Taking Pregnant Workers health seriously
The TUC has claimed that employers are not considering their legal responsibilities under the Management of Health and Safety at Work Regulations 1999; when it comes to pregnant workers.
Pregnant workers have added protection from discrimination under the Equality Act 2010.
A survey by the Equality and Human Rights Commission found that 41% of pregnant workers felt work risked their health; whilst law firm Slater & Gordon found that breastfeeding mothers were not being provided with suitable facilities.
The TUC and Maternity Action have provided guidance on some of the workplace risks pregnant workers, or those who have recently given birth may face:
Irregular or long working hours
Working night shifts can cause change in circadian rhythms, which regulate pregnancy hormones. There have also been links between shift work/long hours and miscarriage and premature births
Travelling and commuting
Working a long distance from medical assistance can cause problems in the event of difficulties or premature labour. Problems such as back pain can be exasperated through extended periods of travelling.
Stress can have damaging effects on the health of both mother and baby. Poor employer practices may have a detrimental effect of staff’s well being
Some solvents, resins, disinfectants and sterilising fluids can increase the chances of miscarriage, stillbirth, and birth defects.
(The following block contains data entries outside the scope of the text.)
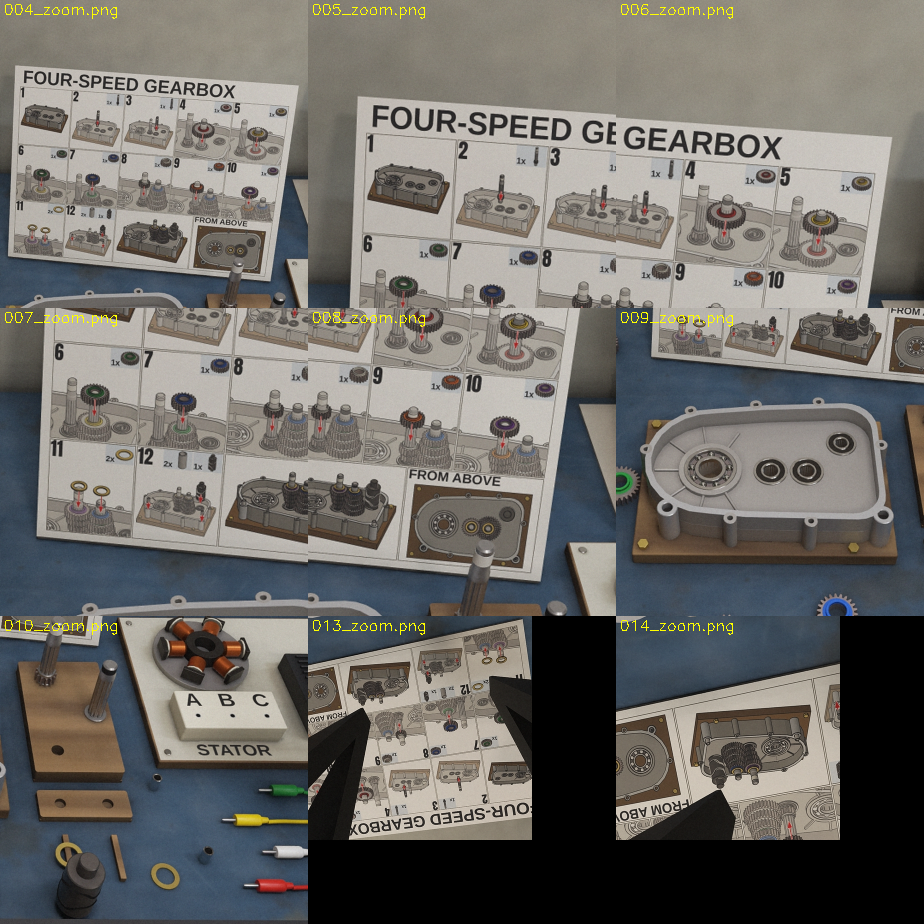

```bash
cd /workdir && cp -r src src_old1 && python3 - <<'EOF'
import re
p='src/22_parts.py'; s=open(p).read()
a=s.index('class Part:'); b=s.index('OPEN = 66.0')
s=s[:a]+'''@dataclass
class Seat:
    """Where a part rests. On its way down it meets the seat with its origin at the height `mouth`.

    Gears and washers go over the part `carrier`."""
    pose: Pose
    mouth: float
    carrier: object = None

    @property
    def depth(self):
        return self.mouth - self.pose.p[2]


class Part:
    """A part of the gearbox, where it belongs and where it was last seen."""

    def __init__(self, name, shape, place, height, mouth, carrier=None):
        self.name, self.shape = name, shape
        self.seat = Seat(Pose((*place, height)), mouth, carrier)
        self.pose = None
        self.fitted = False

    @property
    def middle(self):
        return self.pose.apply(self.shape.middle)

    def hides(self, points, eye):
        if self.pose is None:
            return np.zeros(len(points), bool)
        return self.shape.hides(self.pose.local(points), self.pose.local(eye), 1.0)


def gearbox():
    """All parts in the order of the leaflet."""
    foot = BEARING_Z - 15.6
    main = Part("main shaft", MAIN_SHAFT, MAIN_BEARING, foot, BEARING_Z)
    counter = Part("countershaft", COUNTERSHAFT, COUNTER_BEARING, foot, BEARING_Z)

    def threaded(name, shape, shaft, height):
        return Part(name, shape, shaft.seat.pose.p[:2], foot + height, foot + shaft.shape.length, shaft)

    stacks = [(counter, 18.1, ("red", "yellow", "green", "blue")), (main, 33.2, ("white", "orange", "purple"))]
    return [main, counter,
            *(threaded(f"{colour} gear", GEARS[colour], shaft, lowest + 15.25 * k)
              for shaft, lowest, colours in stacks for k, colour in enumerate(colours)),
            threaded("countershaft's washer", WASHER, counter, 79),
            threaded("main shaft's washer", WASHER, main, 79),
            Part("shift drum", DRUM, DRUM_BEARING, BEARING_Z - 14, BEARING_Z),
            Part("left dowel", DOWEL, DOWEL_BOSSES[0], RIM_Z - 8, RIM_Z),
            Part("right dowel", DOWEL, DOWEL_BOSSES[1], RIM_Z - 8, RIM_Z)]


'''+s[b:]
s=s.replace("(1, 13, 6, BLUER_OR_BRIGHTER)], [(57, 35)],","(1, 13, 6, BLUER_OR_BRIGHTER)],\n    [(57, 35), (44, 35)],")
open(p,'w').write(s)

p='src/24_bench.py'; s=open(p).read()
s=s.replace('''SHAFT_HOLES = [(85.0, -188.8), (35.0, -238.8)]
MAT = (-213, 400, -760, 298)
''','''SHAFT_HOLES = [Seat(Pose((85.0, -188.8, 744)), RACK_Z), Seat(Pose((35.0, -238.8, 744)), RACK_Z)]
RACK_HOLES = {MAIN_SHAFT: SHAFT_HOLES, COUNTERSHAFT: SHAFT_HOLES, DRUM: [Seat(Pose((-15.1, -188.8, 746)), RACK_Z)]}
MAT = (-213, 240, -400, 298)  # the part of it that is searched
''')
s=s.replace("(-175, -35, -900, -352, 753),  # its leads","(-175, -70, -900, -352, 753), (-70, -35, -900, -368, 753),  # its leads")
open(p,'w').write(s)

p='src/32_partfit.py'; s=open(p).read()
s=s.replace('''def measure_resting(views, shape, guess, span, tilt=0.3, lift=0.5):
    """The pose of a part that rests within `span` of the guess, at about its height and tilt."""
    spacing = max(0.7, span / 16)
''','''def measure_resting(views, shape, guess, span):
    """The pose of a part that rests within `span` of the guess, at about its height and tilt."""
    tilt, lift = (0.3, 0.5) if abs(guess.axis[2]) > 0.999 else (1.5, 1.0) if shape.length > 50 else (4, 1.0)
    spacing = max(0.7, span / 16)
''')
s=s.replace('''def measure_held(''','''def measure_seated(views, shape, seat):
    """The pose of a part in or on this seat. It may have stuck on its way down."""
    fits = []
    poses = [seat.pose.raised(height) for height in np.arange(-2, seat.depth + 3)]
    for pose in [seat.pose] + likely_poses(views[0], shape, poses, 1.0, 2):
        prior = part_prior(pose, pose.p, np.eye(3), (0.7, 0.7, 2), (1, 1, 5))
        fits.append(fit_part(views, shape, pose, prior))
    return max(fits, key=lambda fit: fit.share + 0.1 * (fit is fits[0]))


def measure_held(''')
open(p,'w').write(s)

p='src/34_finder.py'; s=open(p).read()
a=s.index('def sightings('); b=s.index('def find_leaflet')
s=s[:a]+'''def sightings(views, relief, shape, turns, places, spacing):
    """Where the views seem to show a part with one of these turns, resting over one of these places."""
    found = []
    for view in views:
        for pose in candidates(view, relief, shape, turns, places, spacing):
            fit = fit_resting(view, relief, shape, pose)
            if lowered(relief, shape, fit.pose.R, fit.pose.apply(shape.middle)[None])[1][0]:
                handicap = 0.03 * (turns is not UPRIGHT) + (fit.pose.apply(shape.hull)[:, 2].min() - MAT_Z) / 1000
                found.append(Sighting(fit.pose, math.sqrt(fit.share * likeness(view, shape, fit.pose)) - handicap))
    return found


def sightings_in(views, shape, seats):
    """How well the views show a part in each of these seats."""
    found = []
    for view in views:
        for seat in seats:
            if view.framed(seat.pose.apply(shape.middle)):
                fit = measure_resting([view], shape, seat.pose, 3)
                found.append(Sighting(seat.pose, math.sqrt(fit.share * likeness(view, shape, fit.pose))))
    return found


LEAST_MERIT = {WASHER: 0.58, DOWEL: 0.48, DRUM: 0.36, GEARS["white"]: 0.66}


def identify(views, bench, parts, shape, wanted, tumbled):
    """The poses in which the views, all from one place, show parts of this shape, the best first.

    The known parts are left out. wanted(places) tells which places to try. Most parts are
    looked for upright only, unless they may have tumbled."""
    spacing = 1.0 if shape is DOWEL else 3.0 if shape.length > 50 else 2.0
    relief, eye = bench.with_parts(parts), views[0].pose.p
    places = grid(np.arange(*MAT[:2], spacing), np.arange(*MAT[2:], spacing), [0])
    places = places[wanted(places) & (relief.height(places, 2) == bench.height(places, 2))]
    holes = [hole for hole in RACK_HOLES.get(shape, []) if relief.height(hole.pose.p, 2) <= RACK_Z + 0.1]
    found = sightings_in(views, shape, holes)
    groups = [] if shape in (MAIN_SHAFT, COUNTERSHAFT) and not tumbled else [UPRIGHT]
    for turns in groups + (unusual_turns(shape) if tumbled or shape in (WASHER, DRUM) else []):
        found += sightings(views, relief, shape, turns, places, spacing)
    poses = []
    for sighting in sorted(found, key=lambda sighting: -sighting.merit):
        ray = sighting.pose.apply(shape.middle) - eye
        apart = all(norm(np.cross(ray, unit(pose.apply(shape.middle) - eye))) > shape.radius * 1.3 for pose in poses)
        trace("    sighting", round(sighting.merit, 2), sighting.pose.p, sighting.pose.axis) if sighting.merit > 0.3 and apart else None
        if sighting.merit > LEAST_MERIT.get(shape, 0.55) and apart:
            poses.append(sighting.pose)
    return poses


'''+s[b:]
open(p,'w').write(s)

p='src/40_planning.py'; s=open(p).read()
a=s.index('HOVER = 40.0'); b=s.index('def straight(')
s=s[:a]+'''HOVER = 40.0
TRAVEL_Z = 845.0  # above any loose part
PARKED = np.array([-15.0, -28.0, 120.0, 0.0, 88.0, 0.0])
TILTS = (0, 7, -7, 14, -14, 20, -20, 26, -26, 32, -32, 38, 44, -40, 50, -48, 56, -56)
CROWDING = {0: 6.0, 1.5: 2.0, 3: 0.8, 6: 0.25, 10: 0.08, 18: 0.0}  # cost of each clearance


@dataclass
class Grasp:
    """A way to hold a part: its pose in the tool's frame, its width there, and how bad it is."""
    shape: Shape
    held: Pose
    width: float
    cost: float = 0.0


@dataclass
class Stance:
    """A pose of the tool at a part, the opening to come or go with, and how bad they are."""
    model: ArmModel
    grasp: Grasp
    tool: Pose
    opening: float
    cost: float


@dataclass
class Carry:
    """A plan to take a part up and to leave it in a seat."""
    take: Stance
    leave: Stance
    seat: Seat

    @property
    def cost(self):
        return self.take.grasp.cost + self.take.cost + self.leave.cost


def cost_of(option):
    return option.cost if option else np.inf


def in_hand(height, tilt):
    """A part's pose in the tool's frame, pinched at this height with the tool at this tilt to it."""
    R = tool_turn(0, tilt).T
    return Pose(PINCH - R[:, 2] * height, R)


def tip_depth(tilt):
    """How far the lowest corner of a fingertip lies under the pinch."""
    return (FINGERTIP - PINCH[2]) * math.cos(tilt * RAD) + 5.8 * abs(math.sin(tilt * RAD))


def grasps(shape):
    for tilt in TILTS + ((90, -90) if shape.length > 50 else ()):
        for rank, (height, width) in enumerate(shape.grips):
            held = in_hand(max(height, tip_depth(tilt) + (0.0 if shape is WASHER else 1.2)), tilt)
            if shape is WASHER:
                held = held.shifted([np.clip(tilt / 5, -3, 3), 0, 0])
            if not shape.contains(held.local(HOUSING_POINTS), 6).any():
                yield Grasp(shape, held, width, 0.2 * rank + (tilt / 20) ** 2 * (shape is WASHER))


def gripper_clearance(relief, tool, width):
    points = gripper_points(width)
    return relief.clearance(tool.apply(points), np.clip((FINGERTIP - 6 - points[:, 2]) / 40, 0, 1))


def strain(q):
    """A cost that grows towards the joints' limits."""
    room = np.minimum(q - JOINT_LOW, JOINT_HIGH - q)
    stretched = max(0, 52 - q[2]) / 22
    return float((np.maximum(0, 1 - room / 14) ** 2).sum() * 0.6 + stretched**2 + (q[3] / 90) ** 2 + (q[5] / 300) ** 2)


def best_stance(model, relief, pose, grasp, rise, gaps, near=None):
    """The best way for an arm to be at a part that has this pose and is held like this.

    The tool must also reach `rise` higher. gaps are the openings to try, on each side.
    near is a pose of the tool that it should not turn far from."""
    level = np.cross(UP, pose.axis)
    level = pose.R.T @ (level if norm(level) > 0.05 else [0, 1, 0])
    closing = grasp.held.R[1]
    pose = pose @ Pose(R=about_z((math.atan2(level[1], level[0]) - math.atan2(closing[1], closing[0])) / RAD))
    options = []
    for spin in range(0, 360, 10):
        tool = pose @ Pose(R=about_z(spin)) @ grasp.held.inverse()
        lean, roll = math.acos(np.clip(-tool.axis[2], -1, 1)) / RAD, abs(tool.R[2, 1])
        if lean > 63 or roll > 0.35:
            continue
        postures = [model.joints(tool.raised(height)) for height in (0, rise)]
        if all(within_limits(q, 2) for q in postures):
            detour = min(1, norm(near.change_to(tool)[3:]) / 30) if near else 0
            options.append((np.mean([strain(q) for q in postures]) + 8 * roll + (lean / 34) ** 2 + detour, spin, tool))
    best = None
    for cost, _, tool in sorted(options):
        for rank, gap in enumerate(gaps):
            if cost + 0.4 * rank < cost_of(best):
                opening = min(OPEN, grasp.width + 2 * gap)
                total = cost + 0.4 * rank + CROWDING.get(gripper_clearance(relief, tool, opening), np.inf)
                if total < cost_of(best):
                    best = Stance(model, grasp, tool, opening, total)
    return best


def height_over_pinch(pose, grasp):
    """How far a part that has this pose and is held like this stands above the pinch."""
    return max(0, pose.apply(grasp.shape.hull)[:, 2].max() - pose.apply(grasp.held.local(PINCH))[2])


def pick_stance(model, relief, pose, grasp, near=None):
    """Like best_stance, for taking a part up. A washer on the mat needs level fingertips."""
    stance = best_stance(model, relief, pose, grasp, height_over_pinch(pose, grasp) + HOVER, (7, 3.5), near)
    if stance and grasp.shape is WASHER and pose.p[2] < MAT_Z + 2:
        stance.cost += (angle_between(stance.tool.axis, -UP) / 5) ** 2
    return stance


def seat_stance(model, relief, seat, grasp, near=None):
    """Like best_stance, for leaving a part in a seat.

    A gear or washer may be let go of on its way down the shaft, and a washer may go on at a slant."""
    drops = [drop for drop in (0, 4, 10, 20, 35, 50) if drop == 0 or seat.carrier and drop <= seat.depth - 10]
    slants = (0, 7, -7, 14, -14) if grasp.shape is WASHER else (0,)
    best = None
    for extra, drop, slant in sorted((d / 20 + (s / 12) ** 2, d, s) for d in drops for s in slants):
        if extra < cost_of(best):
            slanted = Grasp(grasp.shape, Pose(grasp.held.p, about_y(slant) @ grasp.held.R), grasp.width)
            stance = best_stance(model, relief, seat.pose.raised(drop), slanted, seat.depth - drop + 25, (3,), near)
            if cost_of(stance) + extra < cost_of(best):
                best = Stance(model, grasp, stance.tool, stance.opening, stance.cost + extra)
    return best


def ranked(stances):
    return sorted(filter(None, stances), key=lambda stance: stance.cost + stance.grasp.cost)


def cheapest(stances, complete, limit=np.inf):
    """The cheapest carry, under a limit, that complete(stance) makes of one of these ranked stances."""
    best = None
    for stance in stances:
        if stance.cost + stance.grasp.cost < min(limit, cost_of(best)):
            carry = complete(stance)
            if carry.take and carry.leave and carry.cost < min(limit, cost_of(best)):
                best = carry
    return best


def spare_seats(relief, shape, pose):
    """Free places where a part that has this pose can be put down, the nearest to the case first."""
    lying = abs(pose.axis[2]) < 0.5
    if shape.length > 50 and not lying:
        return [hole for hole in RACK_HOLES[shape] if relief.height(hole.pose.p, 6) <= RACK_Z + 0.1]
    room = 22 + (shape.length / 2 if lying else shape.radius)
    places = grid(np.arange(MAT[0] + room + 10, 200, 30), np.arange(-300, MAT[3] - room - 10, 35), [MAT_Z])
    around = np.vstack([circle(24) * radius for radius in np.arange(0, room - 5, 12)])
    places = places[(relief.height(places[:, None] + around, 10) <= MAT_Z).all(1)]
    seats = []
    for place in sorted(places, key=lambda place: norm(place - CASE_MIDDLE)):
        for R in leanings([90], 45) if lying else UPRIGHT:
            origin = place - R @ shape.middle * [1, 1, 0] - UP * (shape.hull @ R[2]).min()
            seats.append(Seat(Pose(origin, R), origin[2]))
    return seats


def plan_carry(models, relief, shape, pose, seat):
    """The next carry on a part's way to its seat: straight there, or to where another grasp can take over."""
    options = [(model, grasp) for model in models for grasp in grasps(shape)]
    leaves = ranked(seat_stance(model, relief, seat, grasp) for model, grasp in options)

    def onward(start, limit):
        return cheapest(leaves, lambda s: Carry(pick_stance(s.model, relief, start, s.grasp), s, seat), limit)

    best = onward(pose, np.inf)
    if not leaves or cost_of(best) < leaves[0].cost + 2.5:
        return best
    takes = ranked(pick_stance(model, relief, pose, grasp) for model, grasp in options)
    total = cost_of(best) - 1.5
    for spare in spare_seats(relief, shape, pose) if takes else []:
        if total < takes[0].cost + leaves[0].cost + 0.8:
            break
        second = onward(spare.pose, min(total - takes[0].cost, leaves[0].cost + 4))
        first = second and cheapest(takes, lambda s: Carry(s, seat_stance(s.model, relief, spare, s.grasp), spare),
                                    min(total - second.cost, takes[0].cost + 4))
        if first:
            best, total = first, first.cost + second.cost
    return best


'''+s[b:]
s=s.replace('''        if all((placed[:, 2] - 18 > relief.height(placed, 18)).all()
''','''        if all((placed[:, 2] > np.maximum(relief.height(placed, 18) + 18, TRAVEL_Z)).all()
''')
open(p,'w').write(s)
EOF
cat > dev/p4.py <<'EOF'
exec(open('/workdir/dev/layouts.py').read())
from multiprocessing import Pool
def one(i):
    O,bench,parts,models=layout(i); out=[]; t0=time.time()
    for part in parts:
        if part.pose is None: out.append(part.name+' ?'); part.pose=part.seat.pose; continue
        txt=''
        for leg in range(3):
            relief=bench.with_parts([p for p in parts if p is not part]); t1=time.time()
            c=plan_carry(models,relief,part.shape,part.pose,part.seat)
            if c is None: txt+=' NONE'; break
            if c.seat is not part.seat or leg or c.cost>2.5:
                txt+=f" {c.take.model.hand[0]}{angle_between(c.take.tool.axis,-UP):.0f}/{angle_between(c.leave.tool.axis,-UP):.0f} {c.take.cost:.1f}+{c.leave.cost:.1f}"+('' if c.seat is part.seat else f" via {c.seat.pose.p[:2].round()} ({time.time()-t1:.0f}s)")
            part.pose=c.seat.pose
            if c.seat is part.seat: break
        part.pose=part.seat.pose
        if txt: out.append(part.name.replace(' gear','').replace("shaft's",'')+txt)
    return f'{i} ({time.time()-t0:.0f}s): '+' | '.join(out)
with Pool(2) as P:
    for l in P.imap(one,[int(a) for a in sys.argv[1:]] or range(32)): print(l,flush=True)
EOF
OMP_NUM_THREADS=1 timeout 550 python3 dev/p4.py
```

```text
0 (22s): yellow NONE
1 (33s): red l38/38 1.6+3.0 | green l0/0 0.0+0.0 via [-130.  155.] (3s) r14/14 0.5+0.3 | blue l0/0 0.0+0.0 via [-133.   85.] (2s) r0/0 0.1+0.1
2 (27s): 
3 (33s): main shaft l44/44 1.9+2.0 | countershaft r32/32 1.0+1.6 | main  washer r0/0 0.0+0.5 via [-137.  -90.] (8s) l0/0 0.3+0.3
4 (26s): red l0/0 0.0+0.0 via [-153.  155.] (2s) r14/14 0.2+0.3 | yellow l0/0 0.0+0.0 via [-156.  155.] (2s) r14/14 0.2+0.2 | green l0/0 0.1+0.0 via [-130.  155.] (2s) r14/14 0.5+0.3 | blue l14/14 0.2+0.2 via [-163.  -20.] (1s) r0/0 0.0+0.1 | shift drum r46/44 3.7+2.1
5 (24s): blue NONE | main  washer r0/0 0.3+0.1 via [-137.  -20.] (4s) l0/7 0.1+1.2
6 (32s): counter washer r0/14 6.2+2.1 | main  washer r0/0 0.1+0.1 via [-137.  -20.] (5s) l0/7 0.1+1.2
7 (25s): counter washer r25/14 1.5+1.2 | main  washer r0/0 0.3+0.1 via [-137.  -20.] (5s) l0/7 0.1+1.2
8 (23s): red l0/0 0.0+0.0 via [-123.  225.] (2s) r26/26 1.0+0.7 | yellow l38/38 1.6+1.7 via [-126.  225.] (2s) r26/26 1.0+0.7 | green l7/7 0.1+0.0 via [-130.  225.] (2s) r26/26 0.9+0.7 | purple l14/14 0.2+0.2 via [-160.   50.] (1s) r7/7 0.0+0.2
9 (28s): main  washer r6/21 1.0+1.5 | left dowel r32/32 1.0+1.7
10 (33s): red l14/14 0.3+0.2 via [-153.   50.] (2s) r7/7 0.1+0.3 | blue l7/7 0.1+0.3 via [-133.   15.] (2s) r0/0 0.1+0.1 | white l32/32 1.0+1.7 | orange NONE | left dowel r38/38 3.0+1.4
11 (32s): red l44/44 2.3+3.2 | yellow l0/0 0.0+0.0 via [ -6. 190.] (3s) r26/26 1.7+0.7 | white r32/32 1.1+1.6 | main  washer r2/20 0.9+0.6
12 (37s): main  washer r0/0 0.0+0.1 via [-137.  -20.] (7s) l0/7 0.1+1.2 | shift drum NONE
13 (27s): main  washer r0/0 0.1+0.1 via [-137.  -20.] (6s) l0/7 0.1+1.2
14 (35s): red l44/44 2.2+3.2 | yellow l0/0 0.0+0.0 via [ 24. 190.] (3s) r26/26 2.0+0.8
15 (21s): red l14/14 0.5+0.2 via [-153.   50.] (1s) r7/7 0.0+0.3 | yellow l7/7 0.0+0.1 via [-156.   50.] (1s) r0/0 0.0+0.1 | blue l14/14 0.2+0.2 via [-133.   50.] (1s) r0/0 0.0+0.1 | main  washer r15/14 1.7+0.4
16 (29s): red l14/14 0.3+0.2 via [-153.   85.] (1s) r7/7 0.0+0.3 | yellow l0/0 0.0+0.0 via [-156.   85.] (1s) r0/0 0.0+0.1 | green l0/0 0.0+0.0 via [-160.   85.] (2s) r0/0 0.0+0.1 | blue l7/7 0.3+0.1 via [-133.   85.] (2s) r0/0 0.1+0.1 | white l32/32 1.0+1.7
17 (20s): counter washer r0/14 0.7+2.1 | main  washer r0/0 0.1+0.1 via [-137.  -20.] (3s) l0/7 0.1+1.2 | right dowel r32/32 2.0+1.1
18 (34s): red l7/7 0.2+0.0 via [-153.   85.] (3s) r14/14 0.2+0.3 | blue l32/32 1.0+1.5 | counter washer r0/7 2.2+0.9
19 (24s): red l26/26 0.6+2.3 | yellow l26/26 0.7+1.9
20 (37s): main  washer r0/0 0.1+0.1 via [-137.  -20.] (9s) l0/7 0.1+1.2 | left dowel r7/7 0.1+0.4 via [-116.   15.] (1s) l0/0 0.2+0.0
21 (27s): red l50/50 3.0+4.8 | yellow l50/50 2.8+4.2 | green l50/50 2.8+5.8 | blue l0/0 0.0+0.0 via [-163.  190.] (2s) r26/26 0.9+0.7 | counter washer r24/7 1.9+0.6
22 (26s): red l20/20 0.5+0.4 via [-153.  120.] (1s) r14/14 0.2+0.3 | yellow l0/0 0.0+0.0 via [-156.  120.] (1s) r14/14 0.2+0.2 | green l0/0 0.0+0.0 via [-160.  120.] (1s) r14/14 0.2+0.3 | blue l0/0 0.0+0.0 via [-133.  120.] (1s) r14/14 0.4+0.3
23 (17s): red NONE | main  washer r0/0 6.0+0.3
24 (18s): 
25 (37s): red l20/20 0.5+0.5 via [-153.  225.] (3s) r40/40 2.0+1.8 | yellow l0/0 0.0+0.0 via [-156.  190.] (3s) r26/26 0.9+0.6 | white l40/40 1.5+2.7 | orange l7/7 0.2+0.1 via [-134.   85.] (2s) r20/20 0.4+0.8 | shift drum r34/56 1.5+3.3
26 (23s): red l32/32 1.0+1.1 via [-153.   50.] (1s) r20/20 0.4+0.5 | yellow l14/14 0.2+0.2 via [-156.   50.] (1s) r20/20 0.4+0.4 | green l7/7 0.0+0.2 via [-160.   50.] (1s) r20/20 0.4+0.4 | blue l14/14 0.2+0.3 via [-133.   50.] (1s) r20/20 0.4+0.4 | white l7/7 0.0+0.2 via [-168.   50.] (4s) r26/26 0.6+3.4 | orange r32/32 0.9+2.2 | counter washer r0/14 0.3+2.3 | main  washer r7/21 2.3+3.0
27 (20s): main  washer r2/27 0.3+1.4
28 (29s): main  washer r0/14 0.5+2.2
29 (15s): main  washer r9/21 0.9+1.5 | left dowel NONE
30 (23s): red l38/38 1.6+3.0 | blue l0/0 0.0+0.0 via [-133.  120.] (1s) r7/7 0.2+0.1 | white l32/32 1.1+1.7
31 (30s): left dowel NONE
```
You also need to ensure that you provide adequate facilities for returning mothers needing to express milk, as well as adjustments to pregnant women’s work stations to make them more comfortable.
It is best practice to undertake an expectant mother risk assessment as soon as your employee informs you they are pregnant. This should be reviewed throughout the pregnancy in relation to the risks identified. A further assessment should take place of the new mother’s needs once she returns to work.